Related: Chinese president meets Japanese
PM
BEIJING, Nov. 8 (Xinhua) -- With Japanese new Prime
Minister Shinzo Abe's visit to China, the year of 2006 witnessed a new starting
point for the development of China-Japan relations.
Abe paid an official visit to China from Oct. 8 to 9,
based on a consensus reached between China and Japan on overcoming the political
obstacle to the bilateral relationship and promoting the sound development of
bilateral friendly and cooperative relationship.
Experts described Abe's visit as the thaw of the
deadlocked China-Japan political relationship and thought it opened the window
of hope for improving relations between the two neighbors.

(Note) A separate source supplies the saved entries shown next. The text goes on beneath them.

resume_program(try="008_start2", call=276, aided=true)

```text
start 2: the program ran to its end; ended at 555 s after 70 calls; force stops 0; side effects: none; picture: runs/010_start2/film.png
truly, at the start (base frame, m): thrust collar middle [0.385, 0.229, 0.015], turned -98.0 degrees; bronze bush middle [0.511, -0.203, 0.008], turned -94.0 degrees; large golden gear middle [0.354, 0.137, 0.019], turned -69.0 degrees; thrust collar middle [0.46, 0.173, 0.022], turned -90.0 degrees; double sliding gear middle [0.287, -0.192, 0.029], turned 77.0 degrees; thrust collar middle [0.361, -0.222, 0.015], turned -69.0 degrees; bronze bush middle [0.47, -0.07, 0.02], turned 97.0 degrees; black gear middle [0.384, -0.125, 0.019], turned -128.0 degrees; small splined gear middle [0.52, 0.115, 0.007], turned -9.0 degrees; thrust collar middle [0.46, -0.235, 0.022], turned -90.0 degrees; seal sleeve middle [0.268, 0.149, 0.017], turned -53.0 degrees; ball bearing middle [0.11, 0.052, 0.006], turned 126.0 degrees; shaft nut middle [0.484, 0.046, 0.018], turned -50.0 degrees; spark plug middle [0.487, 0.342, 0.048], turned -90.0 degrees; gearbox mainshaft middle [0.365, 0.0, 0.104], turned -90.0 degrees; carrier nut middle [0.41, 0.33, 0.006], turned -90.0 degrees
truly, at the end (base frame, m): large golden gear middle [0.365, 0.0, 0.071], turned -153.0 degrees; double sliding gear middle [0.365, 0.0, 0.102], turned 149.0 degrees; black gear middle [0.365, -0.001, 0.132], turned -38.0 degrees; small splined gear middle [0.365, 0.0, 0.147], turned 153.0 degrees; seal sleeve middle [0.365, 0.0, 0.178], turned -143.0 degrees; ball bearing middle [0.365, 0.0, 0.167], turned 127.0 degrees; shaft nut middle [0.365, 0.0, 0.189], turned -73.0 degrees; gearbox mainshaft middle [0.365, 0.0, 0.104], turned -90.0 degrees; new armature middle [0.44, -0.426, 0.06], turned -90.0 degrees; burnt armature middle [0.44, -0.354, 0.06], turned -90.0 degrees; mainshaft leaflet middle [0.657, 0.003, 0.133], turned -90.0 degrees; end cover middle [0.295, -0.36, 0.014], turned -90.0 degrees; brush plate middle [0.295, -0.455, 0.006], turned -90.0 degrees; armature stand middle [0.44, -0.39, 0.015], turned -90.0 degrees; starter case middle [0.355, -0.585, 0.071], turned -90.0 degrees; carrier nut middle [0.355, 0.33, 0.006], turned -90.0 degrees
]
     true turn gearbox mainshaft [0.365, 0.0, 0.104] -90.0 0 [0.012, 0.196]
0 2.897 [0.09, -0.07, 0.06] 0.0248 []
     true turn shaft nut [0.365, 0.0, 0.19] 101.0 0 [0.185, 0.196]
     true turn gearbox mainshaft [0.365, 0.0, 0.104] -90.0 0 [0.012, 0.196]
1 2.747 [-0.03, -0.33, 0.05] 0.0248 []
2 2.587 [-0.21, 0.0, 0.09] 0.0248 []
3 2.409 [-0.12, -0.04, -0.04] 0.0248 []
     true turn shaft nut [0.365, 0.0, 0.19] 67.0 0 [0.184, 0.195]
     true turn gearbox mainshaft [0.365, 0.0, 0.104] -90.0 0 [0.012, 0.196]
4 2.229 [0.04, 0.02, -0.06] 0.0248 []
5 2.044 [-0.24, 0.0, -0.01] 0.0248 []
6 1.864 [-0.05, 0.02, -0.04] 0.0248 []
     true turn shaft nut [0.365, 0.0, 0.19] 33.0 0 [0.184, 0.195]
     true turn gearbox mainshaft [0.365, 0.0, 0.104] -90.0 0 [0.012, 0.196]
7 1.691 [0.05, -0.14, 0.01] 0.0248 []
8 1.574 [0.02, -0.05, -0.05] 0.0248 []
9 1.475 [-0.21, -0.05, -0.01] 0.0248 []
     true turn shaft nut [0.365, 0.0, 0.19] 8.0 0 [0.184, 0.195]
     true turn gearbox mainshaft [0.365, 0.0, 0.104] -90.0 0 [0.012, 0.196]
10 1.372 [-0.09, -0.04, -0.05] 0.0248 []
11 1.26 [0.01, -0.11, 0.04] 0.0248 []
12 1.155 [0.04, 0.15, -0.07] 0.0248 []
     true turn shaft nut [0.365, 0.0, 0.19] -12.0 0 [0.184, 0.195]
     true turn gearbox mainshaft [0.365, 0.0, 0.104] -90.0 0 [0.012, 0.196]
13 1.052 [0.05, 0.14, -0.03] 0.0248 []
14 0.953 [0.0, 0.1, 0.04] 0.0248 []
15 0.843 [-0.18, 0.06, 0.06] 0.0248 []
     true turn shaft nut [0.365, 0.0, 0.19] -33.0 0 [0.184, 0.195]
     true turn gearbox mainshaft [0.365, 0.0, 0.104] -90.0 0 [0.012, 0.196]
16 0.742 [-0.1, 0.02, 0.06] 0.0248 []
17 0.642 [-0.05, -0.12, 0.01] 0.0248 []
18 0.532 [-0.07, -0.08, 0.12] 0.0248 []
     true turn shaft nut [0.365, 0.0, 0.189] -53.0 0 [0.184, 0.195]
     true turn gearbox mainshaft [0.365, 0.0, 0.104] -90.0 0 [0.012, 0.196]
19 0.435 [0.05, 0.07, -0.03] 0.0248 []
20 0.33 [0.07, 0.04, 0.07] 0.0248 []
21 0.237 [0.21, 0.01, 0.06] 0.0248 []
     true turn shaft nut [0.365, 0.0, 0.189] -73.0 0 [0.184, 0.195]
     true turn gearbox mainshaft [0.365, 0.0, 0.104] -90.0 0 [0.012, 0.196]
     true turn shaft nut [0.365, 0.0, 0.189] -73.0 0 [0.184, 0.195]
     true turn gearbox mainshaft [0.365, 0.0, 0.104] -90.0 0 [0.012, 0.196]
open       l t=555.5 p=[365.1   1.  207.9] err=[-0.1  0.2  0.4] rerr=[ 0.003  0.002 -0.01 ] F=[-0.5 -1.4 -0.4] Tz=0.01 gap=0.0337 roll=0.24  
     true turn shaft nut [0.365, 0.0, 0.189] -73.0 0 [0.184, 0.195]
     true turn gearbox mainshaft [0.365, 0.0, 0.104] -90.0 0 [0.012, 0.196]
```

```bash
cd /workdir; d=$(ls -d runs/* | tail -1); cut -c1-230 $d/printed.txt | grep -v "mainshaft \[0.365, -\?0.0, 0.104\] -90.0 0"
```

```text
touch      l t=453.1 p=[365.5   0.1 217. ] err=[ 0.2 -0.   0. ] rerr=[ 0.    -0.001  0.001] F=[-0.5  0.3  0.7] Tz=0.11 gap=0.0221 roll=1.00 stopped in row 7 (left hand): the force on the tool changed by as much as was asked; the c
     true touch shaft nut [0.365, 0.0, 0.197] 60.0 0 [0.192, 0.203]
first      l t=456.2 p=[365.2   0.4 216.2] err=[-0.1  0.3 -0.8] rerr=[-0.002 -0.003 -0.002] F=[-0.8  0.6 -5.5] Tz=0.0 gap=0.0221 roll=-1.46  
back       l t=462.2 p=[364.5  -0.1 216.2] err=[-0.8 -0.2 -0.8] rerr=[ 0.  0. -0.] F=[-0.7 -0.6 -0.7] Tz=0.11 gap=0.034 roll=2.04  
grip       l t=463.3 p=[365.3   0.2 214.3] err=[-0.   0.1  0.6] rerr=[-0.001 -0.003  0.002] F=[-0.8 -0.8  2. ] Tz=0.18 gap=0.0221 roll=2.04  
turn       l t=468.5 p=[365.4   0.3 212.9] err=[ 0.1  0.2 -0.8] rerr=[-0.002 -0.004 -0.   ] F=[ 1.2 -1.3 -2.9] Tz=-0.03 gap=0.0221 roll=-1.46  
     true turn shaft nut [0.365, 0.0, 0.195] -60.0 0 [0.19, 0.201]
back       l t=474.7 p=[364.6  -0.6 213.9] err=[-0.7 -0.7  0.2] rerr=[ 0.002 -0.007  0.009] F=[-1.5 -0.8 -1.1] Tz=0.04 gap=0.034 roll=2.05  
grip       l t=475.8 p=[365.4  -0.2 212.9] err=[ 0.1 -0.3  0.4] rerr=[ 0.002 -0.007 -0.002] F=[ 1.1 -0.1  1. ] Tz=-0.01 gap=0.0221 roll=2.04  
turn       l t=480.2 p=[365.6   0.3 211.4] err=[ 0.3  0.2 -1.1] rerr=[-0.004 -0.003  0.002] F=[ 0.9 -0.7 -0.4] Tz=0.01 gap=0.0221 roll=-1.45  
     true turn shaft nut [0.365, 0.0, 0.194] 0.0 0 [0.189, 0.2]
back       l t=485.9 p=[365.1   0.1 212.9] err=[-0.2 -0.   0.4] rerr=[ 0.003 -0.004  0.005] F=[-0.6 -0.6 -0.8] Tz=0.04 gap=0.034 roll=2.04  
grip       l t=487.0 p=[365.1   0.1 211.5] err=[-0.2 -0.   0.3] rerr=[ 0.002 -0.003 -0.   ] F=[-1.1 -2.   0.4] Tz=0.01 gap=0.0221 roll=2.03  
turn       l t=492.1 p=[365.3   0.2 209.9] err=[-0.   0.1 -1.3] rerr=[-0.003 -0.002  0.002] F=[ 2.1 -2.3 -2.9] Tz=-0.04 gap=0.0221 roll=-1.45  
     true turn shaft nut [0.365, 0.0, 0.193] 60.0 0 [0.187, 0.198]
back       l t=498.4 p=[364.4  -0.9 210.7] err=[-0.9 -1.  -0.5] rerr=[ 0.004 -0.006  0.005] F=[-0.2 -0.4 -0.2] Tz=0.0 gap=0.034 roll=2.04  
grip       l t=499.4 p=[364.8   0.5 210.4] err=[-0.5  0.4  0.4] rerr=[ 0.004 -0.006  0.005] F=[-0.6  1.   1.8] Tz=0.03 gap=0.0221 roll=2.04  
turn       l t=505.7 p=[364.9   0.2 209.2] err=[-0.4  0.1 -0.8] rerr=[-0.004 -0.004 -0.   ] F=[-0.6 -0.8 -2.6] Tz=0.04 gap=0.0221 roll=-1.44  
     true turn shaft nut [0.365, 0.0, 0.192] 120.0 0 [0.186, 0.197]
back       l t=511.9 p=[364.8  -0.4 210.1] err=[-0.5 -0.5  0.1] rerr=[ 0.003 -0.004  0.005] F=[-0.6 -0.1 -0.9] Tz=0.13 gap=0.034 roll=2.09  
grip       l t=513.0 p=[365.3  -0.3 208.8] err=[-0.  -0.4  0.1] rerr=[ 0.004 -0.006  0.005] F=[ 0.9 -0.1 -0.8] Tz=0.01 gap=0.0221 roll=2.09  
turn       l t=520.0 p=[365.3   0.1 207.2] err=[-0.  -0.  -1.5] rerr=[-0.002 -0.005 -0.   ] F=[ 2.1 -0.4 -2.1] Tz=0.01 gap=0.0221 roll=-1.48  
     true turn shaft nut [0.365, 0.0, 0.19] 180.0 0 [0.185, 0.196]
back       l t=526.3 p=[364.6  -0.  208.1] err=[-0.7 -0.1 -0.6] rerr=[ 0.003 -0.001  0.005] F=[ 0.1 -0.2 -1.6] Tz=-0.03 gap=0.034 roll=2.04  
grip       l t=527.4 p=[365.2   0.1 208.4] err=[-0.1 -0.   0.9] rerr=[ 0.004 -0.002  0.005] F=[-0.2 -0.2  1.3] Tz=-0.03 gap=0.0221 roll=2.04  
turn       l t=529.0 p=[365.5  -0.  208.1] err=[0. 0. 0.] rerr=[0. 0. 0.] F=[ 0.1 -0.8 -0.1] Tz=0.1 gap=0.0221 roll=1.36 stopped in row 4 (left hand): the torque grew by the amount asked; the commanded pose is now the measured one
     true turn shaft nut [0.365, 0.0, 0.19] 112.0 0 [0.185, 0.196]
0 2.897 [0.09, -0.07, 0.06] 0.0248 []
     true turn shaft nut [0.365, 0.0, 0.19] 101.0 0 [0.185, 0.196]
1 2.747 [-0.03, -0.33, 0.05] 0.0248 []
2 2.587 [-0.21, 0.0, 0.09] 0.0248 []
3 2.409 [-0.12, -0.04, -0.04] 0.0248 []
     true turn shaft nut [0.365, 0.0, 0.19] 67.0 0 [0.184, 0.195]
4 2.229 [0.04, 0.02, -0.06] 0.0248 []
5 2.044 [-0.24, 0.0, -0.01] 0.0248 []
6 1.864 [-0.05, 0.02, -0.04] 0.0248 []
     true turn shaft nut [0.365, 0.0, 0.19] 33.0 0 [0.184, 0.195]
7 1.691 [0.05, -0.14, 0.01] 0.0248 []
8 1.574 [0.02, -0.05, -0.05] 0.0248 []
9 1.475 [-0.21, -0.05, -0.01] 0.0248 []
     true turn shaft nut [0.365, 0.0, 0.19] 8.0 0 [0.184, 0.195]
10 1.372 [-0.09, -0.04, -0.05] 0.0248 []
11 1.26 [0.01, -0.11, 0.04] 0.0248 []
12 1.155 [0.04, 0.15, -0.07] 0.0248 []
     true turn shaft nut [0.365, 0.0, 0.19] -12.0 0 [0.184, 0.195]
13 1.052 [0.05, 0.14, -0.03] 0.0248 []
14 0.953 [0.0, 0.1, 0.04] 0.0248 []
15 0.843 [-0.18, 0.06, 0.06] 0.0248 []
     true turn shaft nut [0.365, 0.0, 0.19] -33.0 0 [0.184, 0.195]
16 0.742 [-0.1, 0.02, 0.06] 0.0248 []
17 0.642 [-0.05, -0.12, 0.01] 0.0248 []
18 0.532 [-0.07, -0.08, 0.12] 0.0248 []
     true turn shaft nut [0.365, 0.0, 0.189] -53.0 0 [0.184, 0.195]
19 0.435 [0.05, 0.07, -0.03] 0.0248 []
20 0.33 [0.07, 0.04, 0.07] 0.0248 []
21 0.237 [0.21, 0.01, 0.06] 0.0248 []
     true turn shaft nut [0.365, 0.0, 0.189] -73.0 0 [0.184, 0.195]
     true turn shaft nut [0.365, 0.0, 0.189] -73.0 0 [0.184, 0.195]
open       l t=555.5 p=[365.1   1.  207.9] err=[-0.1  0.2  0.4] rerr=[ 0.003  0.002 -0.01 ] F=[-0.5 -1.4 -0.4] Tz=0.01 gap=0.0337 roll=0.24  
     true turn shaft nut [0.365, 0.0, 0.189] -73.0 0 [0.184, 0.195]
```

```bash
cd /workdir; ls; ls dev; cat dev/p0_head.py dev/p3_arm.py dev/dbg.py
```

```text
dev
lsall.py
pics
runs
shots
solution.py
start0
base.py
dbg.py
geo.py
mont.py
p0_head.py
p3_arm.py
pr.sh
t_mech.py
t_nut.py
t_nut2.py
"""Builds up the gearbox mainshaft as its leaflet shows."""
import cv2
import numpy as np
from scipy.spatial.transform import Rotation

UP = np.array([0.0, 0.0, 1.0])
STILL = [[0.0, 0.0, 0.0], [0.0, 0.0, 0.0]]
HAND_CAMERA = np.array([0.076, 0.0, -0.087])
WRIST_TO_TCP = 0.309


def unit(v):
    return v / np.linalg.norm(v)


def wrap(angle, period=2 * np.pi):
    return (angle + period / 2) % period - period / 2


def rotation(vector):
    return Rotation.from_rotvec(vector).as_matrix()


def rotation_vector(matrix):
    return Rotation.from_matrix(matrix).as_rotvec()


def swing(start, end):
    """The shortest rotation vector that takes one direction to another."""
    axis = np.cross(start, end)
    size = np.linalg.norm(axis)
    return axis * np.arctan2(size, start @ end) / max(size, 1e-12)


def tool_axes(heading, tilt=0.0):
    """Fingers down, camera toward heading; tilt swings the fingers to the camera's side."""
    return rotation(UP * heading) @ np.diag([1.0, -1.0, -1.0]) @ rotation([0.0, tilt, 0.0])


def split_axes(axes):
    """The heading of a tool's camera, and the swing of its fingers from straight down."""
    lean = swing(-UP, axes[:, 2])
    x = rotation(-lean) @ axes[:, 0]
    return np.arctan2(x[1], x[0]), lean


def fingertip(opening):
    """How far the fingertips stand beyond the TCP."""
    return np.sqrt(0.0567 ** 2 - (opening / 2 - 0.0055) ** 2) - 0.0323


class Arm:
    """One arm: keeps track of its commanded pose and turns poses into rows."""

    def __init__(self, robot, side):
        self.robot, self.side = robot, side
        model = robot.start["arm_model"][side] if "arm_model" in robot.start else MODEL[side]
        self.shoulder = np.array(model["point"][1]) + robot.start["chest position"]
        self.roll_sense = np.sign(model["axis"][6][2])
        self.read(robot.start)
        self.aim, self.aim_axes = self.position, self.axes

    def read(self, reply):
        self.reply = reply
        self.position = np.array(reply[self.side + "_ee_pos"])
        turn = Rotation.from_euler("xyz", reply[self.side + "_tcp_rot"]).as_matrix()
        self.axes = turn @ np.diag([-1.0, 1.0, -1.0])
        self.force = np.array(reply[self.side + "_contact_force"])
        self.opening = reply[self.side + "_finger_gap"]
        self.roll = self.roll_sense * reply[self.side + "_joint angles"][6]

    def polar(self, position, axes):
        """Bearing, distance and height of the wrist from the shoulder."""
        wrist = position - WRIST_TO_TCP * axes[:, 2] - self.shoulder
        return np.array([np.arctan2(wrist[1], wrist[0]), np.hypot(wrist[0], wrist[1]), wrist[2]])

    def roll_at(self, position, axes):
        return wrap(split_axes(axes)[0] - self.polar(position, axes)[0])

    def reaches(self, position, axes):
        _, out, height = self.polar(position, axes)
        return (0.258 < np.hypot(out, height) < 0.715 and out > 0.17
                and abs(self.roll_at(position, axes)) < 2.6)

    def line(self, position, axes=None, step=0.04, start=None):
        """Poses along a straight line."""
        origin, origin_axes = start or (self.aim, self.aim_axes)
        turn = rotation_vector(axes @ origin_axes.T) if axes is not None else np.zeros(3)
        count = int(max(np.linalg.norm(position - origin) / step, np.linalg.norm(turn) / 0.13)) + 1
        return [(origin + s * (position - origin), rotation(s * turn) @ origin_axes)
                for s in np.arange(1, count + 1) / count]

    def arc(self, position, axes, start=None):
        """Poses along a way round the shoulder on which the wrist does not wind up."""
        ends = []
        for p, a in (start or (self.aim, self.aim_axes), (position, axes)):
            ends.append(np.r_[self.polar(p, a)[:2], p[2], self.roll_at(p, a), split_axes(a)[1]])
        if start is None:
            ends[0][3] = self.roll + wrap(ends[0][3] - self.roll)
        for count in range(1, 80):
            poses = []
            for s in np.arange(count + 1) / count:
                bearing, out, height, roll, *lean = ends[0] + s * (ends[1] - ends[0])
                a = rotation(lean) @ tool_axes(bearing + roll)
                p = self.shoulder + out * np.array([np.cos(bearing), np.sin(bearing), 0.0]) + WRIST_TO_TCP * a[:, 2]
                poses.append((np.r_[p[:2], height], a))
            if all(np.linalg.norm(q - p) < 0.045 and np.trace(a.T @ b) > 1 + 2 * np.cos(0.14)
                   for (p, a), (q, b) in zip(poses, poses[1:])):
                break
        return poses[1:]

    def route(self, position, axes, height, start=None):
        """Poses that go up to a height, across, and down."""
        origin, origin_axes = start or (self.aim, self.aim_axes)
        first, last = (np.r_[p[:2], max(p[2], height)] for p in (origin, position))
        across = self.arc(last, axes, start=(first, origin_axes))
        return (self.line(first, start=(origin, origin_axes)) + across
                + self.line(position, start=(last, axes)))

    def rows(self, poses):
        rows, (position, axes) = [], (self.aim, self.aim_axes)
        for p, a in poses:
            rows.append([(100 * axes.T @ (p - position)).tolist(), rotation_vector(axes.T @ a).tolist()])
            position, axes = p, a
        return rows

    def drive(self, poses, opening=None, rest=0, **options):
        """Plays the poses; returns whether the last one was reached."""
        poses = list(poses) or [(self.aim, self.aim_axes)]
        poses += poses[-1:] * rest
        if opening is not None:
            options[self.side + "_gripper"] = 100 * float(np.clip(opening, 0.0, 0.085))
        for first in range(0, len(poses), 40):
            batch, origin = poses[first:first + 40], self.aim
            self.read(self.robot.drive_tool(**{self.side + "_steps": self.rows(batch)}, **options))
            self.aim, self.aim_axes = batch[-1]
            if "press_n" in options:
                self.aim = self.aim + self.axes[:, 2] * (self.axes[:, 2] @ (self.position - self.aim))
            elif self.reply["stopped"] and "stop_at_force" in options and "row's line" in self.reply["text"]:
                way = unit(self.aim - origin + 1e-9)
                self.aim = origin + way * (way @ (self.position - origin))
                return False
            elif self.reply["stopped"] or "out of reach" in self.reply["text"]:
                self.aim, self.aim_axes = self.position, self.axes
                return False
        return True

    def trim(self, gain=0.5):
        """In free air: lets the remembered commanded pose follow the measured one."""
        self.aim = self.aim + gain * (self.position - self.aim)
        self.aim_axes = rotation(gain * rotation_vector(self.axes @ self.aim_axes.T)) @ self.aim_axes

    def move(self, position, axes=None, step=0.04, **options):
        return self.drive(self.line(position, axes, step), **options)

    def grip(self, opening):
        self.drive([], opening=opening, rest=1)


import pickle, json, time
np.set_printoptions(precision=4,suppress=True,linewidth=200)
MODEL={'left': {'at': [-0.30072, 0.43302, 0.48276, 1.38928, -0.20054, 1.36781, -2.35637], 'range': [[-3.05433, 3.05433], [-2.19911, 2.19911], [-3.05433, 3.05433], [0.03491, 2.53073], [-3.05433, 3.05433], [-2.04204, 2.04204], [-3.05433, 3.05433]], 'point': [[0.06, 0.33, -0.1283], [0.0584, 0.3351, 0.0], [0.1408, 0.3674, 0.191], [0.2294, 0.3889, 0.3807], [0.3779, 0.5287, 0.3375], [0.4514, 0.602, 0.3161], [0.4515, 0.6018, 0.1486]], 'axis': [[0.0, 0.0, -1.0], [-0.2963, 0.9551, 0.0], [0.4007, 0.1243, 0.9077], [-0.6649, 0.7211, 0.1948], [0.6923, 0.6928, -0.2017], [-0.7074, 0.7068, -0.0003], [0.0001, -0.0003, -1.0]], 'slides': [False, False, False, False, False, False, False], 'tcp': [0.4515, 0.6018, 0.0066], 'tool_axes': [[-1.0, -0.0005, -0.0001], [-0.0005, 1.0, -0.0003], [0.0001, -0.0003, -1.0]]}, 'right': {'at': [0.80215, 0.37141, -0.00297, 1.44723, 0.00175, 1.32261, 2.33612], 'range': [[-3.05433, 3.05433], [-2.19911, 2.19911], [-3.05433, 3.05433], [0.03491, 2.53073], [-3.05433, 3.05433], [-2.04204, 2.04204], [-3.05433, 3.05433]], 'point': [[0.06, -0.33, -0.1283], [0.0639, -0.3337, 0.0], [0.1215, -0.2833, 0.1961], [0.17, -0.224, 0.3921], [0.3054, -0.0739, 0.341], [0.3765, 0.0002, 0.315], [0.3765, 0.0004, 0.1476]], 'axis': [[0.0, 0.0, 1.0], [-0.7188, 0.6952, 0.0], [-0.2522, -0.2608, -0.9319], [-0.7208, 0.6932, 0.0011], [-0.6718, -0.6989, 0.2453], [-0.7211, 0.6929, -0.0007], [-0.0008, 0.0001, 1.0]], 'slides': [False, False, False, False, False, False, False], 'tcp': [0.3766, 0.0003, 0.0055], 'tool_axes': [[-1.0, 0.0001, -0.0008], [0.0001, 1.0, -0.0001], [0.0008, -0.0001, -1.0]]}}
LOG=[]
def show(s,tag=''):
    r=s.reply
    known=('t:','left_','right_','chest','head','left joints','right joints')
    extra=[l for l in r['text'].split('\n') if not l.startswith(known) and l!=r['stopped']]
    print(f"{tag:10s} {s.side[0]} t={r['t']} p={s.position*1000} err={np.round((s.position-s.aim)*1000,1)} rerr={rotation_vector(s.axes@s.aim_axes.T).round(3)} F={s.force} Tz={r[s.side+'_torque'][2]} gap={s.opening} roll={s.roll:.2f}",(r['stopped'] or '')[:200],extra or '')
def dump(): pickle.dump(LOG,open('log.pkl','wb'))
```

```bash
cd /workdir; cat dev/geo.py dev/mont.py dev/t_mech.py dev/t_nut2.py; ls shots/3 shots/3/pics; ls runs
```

During his first foreign trip since assuming the
premiership and also the first visit to China by a Japanese prime minister in
the past five years, Abe met with Chinese leaders Hu Jintao, Wen Jiabao and Wu
Bangguo separately.
The two sides agreed to build mutually beneficial
bilateral relations and to realize the lofty goals of peaceful
co-existence,friendship from generation to generation, reciprocal cooperation
and common development.
The two countries' leaders also reached consensus on
enhancing the exchange of high-level visits and dialogues, paving the way for
China and Japan to expand their exchanges and deepen their cooperation in
various fields.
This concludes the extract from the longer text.